A friend writes;
There’s this preacher in my town in Colorado here who was Mr. Always Spirited and Mr. Always Trying to Do Something Positive and he was the kind of guy who could always talk someone down from a ledge or who would always finish roofing the Habitat for Humanity House or whatever, and this weekend he blew his brains out.? If the smileys all snuff themselves, what does that mean for the grumps?
It’s sad, but anecdotally it does seem like many people who spend a lot of time and effort trying heroically to be helpful end up with a terminal case of the blues.
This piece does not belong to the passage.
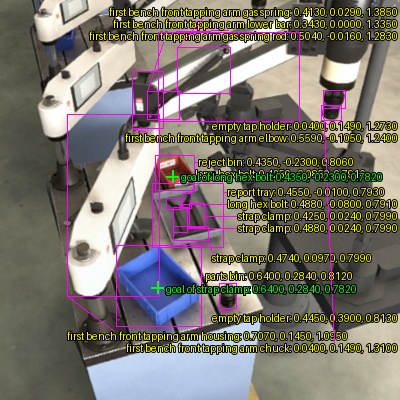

I don’t know this person, and thankfully no one I have known well has suffered this malady, but it seems to me like at least some of these very helpful people are in part indulging in self-therapy, running apparently cheerily ahead of the reaper, until something trips them up.
This is by no means always fatal, but the consequences would seem to be serious enough to indulge in a bit of prophylactic melancholy, so that when one of the inevitable slings and arrows of outrageous fortune hits, it isn’t a mortal wound. In some ways, failure can act as a kind of inoculation, the old cliche being ‘what doesn’t kill you makes you stronger’.
Though I can’t recommend ‘vaccinating’ oneself by deliberately bringing misfortune down taking considered risks early in life almost guarantees a few serviceable failures. It isn’t the failures that work the magic, but what coping with failure teaches you. In incremental, but important ways, the skills you learn have survival value.
My own survival lessons include; flunking out of pre-med, losing at love, making a career move and finding myself alone and nearly broke in a strange city, asshole managers, brushes with the law, unbelievable working conditions, a couple of major disasters, marathon commutes, and myriad other indignities great and small, punctuated by bad relationships, boredom, and loneliness.
(Lest you think my life has been nothing but doom and gloom, I have spent less than 0.1% of my life even thinking about my personal failures, including this article. I’m deleriously happy now.)
In fact, the freedom to fail, and the imperative for letting failures occur could not be more timely than in the case of the financial and economic calamity we are facing right now. Failure in the cases at hand needs to happen, it should happen, it is not being permitted to happen, but in the end, after lots of painful, harmful, and completely necessary prolongation by government, I am convinced, it will happen anyway.
Dealing with each of these things taught me things about the corrective value of failure, the importance of family, and the support of good friends. I could easily have avoided failure by avoiding the risks. I could have accepted the failures as some divine judgement on my character, indicating to me that maybe I ought to tightly circumscribe my career and personal ambitions. Instead, I learned, I adapted, I sought out new directions, and I have prospered. Taking those risks has also taken me amazing places, shown me astonishing things, introduced me to incredible people, and enrichened my world beyond description.
And I’m still a realist. The world could go completely egg-shaped for me again one day. But I’ll be ready.